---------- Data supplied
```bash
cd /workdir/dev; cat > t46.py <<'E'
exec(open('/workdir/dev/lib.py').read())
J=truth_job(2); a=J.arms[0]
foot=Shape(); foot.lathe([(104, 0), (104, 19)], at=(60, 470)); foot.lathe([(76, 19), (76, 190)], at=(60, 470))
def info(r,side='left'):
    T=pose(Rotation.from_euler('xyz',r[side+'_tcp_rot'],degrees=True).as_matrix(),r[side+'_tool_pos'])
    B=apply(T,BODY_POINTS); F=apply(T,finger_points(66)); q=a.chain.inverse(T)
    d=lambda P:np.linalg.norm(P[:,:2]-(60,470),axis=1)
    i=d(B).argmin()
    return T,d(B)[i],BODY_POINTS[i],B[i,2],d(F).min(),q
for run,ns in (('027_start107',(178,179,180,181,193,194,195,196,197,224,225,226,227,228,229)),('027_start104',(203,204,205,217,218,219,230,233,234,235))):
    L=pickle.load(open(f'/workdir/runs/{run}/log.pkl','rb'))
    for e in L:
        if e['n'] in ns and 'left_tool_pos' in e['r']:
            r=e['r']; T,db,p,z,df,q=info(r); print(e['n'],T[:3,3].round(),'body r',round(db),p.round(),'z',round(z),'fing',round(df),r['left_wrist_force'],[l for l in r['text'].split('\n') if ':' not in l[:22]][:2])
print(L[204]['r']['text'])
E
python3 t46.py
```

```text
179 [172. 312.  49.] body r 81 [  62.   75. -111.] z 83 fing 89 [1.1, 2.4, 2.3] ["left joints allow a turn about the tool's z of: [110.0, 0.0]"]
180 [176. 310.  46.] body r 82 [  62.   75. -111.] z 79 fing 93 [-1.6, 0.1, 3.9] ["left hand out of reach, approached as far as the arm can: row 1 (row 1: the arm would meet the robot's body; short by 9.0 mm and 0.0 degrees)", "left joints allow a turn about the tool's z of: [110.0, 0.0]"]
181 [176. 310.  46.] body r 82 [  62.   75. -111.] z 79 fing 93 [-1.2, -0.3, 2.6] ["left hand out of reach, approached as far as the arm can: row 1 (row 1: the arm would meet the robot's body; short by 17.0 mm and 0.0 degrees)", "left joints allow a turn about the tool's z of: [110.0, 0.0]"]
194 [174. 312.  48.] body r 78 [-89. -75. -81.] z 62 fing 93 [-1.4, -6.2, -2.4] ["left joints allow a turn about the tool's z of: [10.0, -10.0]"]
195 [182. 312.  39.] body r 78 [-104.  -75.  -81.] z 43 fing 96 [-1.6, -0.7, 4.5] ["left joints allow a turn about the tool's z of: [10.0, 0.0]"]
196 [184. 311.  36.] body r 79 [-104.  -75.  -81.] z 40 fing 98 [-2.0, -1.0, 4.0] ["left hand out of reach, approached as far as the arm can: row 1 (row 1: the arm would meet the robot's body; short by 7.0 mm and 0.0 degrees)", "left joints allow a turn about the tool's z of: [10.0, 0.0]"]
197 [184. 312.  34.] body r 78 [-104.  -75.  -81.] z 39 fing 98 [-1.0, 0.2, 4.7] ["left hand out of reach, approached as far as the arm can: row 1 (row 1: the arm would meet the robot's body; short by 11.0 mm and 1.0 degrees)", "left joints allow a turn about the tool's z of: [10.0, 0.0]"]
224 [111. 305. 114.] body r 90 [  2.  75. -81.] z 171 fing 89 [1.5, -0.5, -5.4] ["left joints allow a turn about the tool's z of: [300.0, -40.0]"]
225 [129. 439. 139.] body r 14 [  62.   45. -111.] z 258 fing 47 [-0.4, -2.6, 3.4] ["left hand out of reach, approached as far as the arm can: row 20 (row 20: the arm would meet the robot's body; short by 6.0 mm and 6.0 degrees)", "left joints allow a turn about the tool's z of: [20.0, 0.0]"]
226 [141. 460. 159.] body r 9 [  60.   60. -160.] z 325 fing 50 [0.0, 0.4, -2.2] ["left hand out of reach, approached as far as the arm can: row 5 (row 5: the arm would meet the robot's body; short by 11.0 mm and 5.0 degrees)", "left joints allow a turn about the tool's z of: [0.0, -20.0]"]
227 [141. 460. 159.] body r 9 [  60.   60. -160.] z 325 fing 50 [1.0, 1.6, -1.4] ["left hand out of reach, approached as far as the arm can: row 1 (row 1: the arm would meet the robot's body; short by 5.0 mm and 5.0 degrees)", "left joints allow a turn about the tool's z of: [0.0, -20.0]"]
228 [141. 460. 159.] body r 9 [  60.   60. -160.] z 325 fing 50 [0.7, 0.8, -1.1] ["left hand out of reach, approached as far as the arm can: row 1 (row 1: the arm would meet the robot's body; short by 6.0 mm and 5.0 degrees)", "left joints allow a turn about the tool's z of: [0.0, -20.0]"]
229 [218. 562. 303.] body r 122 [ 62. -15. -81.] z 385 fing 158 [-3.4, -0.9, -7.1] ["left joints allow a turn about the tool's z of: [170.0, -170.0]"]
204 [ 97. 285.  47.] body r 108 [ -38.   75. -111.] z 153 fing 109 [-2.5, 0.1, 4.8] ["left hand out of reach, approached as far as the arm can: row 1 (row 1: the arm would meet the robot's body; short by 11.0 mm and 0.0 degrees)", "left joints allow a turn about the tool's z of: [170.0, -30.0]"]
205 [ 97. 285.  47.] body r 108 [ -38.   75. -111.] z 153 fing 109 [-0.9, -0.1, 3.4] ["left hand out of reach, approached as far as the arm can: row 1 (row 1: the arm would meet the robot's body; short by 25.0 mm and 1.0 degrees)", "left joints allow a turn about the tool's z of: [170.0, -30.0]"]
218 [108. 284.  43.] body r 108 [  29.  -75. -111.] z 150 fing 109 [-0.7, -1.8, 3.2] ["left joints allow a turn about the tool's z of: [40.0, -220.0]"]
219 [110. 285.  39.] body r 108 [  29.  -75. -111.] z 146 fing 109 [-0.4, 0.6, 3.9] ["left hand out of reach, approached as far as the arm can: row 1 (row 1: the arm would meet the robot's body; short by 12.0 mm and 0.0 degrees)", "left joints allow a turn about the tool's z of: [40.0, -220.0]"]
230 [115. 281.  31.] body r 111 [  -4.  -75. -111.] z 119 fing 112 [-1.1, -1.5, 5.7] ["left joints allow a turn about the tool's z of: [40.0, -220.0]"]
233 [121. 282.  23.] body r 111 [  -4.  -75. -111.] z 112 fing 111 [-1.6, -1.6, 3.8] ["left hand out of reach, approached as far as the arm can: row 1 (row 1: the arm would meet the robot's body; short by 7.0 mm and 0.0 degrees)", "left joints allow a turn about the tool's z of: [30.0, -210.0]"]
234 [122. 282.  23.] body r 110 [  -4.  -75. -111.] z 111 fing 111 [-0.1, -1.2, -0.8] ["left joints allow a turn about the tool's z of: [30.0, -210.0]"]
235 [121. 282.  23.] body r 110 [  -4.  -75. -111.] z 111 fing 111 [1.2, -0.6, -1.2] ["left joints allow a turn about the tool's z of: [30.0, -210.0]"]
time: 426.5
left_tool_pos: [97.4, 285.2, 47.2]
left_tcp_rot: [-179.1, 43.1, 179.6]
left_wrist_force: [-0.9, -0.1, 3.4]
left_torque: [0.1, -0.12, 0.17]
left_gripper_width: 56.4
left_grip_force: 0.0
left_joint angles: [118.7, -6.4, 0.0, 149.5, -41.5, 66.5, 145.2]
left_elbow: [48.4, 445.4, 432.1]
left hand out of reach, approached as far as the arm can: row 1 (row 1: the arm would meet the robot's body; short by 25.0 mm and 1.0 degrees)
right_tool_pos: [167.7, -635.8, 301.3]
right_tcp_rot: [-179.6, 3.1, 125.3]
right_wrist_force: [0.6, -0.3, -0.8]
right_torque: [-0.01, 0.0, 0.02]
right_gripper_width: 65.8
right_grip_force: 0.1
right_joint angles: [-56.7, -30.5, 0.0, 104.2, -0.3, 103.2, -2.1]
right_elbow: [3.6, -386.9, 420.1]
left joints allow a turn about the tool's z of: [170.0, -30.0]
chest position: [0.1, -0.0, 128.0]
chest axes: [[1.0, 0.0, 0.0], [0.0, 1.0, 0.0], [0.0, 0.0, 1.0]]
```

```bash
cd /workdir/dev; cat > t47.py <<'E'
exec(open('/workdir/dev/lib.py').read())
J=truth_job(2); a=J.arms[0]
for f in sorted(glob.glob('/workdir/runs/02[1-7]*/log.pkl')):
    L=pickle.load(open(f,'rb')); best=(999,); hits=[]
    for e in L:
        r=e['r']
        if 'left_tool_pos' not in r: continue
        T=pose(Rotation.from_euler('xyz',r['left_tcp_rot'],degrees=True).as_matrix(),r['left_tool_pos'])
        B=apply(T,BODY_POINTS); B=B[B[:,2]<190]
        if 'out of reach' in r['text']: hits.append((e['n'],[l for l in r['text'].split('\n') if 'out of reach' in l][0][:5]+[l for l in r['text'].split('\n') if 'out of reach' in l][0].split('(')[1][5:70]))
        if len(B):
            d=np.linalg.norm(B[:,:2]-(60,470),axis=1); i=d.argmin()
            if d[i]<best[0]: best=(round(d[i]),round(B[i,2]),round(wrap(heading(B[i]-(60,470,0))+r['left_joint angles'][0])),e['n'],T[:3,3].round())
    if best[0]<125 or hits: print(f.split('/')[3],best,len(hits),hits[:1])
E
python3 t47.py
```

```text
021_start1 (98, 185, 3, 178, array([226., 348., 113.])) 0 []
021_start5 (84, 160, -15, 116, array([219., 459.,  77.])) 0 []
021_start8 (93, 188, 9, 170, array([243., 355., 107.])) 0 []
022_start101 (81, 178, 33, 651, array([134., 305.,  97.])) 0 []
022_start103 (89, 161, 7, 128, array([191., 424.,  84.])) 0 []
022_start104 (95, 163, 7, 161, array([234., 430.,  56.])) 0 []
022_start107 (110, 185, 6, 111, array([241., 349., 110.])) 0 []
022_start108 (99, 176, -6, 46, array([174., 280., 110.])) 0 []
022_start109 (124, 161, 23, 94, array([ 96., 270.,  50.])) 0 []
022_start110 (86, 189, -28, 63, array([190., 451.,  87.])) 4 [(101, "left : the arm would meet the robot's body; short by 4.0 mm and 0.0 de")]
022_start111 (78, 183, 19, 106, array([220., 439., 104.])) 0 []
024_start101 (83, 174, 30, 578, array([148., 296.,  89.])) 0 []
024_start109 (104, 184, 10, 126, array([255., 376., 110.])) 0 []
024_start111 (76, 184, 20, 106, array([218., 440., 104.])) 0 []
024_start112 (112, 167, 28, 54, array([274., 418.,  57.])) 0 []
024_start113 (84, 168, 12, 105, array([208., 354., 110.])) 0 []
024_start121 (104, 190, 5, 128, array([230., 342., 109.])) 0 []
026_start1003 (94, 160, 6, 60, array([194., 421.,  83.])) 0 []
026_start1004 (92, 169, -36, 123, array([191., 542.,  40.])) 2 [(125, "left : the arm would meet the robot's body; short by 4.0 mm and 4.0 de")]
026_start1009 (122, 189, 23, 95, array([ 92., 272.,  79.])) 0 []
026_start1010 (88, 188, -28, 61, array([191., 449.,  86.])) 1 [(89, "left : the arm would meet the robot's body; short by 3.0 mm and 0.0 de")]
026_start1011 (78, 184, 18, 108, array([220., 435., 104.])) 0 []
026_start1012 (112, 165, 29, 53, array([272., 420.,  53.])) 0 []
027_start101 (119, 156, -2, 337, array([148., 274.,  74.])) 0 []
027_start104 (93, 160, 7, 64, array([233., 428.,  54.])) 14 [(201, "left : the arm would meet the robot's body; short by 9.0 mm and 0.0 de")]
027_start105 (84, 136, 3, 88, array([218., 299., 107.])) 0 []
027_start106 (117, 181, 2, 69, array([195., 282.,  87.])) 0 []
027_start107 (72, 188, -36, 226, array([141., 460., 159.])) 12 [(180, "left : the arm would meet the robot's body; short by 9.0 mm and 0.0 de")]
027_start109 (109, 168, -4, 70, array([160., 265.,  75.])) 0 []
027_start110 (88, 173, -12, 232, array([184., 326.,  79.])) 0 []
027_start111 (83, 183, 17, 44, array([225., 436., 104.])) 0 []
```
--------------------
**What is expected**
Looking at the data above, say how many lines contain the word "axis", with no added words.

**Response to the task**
2